PLAYLIST: THE VERY BEST OF MINDY McCREADY
RCA Legacy
To listen to Mindy McCready in her glory years, when she was really on and being guided in the studio by seasoned seen-it-all pros Norro Wilson and David Malloy, with ace Nashville pickers supporting her, is to hear, inevitably, what might have been. However you might also hear what was, and be reminded how she, not Gretchen Wilson, not Miranda Lambert, was ushering into modern country music a new kind of female who had no truck with the idea of a woman being denied the right to be every bit as wild and irresponsible as a man (“Guys Do It All the Time,” her only #1 single, a grinding, sizzling country rocker from mid-’96) and generally to call her own shots. It was an odd but very country way of demanding equal standing in a relationship, but she doubled down on her position a year later, swaggering through twanging, snarling guitars and cannon-shot drums in 1997’s “A Girl’s Gotta Do (What a Girl’s Gotta Do),” a #4 single announcing her intention to paint the town red in a post-breakup breakout in which she delivered the lyric “Too bad I gotta do it with someone new/but a girl’s gotta do what a girl’s gotta do” with a certain delicious malice aforethought. At the same time, she could let her guard down enough not only to admit to feeling weak and vulnerable as she struggles against a temptation to which she does not want to yield in her career-establishing debut single, the mesmerizing “Ten Thousand Angels” (1996, #6), even to the point of pleading for God’s celestial attendants to arrive droves to give her the strength to say no.

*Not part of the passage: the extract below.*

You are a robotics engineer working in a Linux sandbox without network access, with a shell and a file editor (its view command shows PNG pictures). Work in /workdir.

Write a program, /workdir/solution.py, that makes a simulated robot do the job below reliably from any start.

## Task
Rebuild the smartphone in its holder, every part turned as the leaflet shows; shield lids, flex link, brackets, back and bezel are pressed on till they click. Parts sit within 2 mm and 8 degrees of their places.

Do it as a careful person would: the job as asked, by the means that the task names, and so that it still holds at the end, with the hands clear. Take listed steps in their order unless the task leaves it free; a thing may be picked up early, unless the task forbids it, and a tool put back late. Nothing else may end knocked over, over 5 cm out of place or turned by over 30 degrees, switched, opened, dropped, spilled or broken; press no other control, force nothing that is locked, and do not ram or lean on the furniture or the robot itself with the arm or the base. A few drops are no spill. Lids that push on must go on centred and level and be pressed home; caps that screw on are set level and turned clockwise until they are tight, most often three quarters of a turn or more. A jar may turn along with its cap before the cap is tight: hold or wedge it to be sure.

Mindy McCready, ‘Guys Do It All the Time’ (#1, 1996)
Mindy McCready, ‘A Girl’s Gotta Do (What a Girl’s Gotta Do)’ (1997)
This Playlist collection from RCA Legacy offers a dozen persuasive arguments in favor of considering Mindy McReady not merely a fetching hitmaker, but a young woman who had it in her to be one of the important country interpretive singers of her time, if not all time. Most of the cuts here were produced by David Malloy and Norro Wilson (Wilson discovered and got McCready signed based solely on some karaoke tapes she had made in her native Fort Myers, Florida, and lugged to Nashville in search of a singing career after graduating from high school) or by Malloy alone, save for two numbers (“All I Want is Everything” and “Tumble and Roll,” both produced by Billy Joe Walker Jr. for her 1999 album, I’m Not So Tough, her final album for BNA before being dropped from the label after it and two singles from it flopped, effectively spelling the end of her run as a commercial force in country music), and they got the most out of her raw skills, maybe even more than they or she ever figured on, given her scant experience as a live performer and zero experience in the studio when she arrived in Music City. Listening to these tracks now, they seem like a portent of things to come in country, the sine qua non that made possible everyone from Carrie Underwood to Miranda to Gretchen to the Pistol Annies, et al. Her voice has more of a pure country flavor than most of today’s reigning country divas, but it’s also muscular enough to handle the rock underpinnings of her most popular songs, including affecting, synth-rich, steel-tinged power ballads such as the heart tugging “Let’s Talk About Love” (a middling 1968 single off a various-artists holiday album benefitting the kids of St. Jude, Country Cares for Kids) and the fervent but aching “If I Don’t Stay the Night,” in which she battles against giving in to a one-night stand until she’s convinced the guy’s love is good for more than a fling.
Mindy McCready, ‘Ten Thousand Angels’ (#6, 1996)
http://www.youtube.com/watch?v=OaDc-NhpNXk
Mindy McCready, ‘You’ll Never Know’ (written by Kim Richey & Angelo), from 1998’s If I Don’t Stay the Night album (#19 single)
On the other hand, listening to these solid songs and assured, richly textured performances now and hearing McCready and her producers fashioning a template for a new era in country in addition to simply making great, lasting music together, it’s impossible not to hear something else, something darker and more disturbing in the figure McCready cut on record. Given the precipitous downward spiral of her life after 2002, when Capitol dropped her following one unsuccessful album release, certain lyrics she sang with such brio back then have a chill about them now: “Spent a lot of time getting’ this way/take or leave it,” she boasts insouciantly in “Take It or Leave It”; “when you’re shootin’ dice/you just tumble and roll” is her existential boast in the southern rock-flavored stomper, “Tumble and Roll.” Matters turn positively eerie at the end of “If I Don’t Stay the Night,” when we hear her, way down in the mix, haunting and faint as the song fades out, seemingly sobbing the plea “if your love is real, let it stay.” Those early songs of hers perhaps duped us into thinking she was in charge of her life, and that it, and she, would be glamorous and meaningful. She was both, for a while, and this disc argues that her horrible, excruciating, decidedly unglamorous final decade does not rob this music, truly the sum and substance of her artistic legacy, of occupying an important place in latter-day mainstream country history. She coulda been a contender. But whither happiness? There’s the rub.